Rather than minimum wage, I suggest the discussion shift to focus on starting wages. Can a starting wage be legislated? Yes, I think it can. Should it be double the current minimum wage? No, I do not think it should. A starting wage is paid to people coming into the workforce for the first time or returning to the work force after an extended absence. “Soft Skills” such as work ethic, communication, teamwork, etc. are as important as job specific skills in many jobs. These skills may take some time to develop in accordance with employer expectations. As an employee develops the required skills for the job (soft skills as well as job specific skills), he/she may expect an increase in wages.

State minimum salaries must equal the Federal minimum wage of $7.25 for workers employed in federal contract work and fed. agency work, as I understand wage rules. Otherwise, states are not required to have minimum wage standards. According to, 22 states recognize Federal minimum wage standards. Some of these 22 states have no minimum wage standards other than those required for federal contract work/fed agency work. 28 states have minimum wage standards which are higher than the FED minimum. None of these 28 states require $15 per hour.
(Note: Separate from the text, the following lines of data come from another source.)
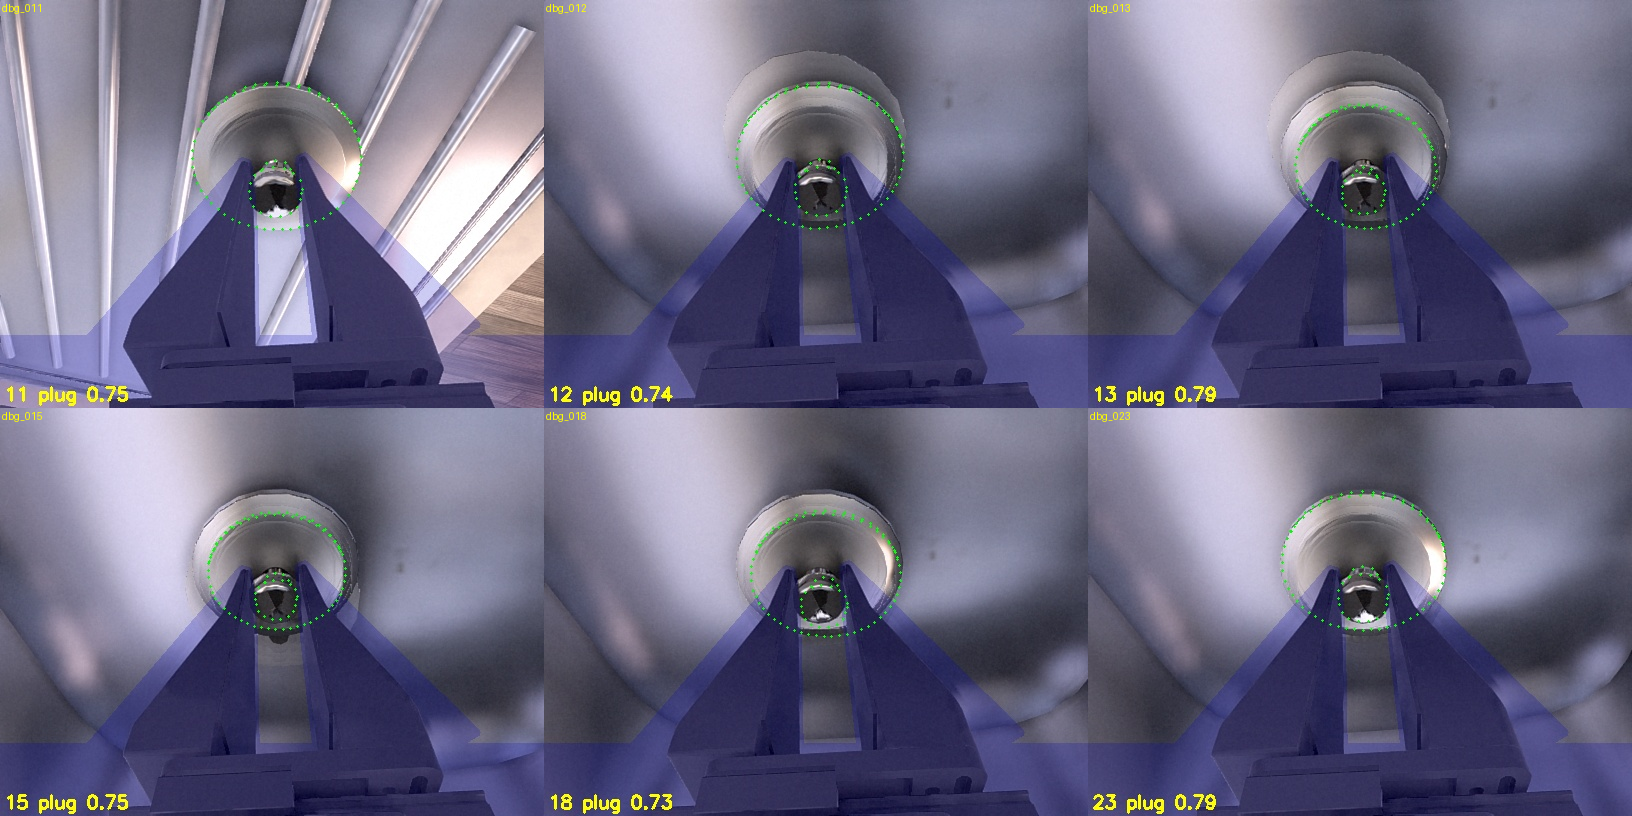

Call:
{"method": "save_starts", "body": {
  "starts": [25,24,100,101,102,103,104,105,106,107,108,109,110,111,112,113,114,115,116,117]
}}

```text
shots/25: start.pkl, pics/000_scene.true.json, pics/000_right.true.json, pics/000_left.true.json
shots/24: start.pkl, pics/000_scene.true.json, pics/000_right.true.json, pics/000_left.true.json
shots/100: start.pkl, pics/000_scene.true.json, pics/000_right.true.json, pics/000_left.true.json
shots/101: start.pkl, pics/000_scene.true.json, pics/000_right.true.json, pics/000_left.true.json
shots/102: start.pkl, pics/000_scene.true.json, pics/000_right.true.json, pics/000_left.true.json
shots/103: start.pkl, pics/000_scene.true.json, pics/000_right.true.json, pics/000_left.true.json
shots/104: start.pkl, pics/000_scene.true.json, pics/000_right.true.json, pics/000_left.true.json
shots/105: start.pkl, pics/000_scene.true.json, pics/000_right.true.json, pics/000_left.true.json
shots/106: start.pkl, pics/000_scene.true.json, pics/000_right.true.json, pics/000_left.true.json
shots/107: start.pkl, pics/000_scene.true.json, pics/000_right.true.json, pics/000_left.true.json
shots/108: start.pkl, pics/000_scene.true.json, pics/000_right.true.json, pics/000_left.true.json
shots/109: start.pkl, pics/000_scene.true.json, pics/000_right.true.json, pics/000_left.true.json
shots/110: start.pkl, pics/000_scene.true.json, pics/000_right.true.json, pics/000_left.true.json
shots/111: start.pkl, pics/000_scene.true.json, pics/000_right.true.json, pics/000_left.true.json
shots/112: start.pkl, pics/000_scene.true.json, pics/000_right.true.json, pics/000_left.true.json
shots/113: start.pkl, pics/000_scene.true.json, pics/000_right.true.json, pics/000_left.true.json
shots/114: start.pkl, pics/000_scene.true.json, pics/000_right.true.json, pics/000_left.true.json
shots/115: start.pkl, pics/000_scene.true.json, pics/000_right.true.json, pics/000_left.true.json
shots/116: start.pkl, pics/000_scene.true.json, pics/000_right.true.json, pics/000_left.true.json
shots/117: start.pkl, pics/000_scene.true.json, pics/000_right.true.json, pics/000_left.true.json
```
There is also some mention of a “living wage.” I think this is much too subjective for serious extended discussions because lifestyles, by choice or by circumstance, comes into play. A frugal lifestyle requires a smaller living wage than an extravagant lifestyle. Location, rural or urban will influence what constitutes a living wage. Other aspects of lifestyle could impact the determination of a living wage. And who is to make that determination?

So, could we start working on a starting wage rather than a minimum wage? This just might bring more first-time employees into the workforce (summer hire) to the benefit of employees and employers alike.

Norman Legge

Brownington, Vt.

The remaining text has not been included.